Saya mengenal Prof Bahtiar sebagai seorang intelektual and senior yang low profile, sedikit berbicara, memilih lebih banyak menulis ketimbang menjadi menjadi intelektual selebriti yang mengobral cakap di layar televisi. Ia juga tidak mau menonjolkan kesantriannya walaupun ia mengenyam pendidikan di pondok pesantren. Namun, karya-karya mumpuni beliau dalam membedah demokrasi di Indonesia, hubungan antara agama dan negara, dan politik di dunia Islam, tidak perlu diragukan lagi menjadi bagian dari khazanah keilmuan yang kaya di dunia akademisi dan aktivis Islam di tanah air.

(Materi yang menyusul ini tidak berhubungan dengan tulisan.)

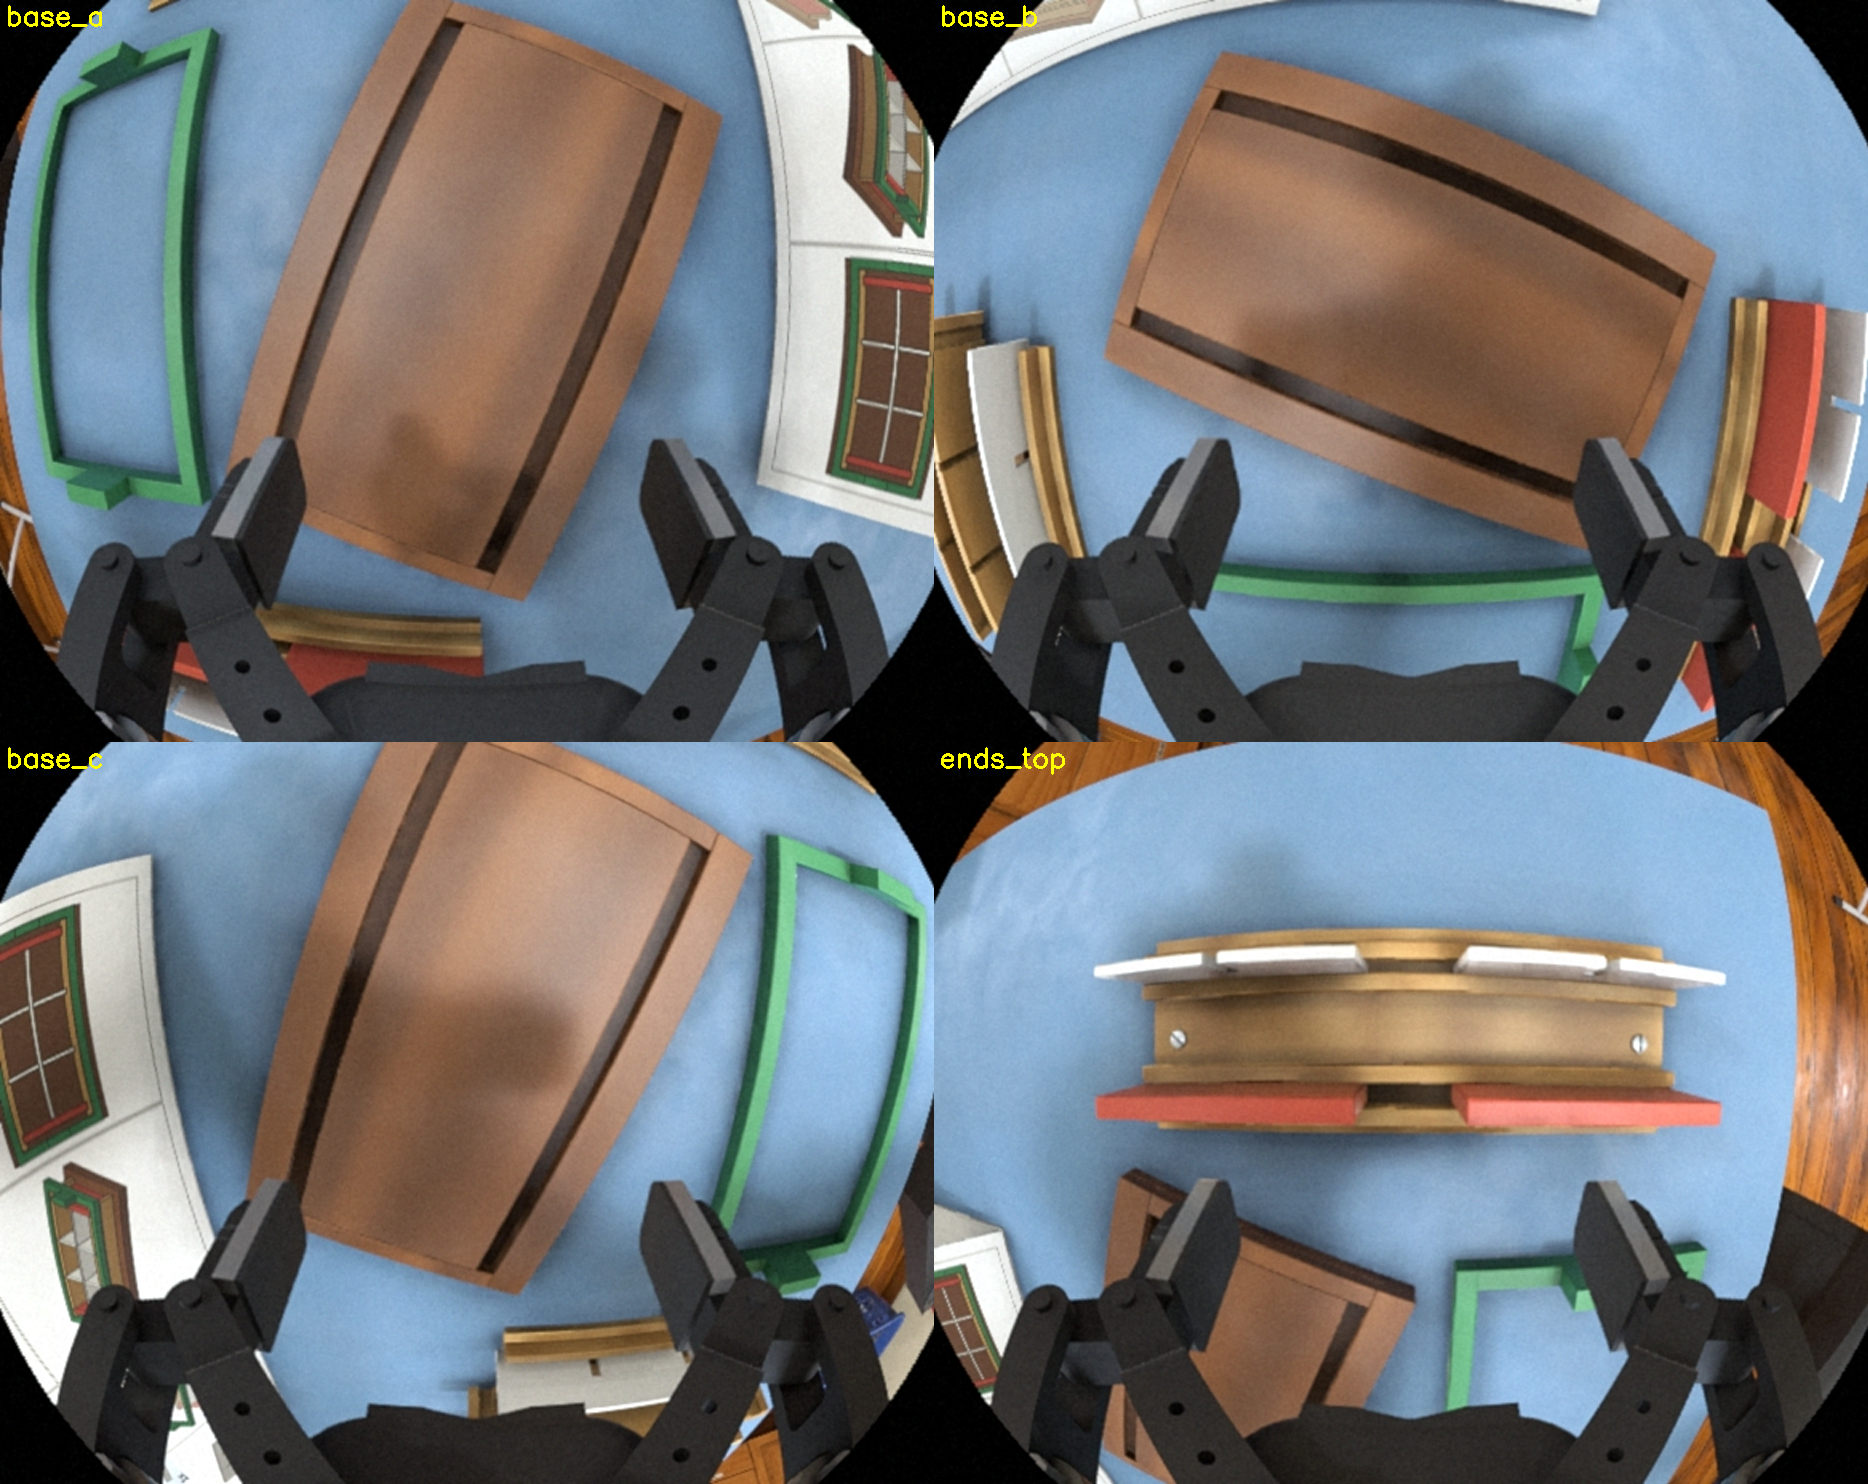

Prof Bahtiar: Sang Inspirator yang Dalam Ilmunya

Selepas meninggalkan dunia kemahasiswaan di Ikatan Mahasiswa Muhammadiyah IKIP Muhammadiyah Jakarta, lalu menempuh M.Phil di University of Sydney, saya mencoba berkiprah sebagai aktivis di sebuah lembaga global International Center for Islam and Pluralism (ICIP), bersama kader muda Muhammadiyah Ahmad Fuad Fanani dan Andar Nubowo saat itu. Saya teringat pada suatu siang kami menggelar beberapa buku karya Prof Bahtiar di meja kerja kami.

“Wah, sebentar lagi kita akan memiliki professor baru, Mas Bahtiar akan menjadi professor,” ujar Wakil Direktur ICIP Syafiq Hashim yang juga aktivis muda Nahdlatul Ulama ini dengan sumringah. Direktur ICIP Syafi’i Anwar, senior di Muhammadiyah yang juga kolega beliau, turut menjadi saksi bagaimana kader-kader muda Muhammadiyah terus berproses mencari jati diri dengan menjadikan senior-senior mereka sebagai panutan.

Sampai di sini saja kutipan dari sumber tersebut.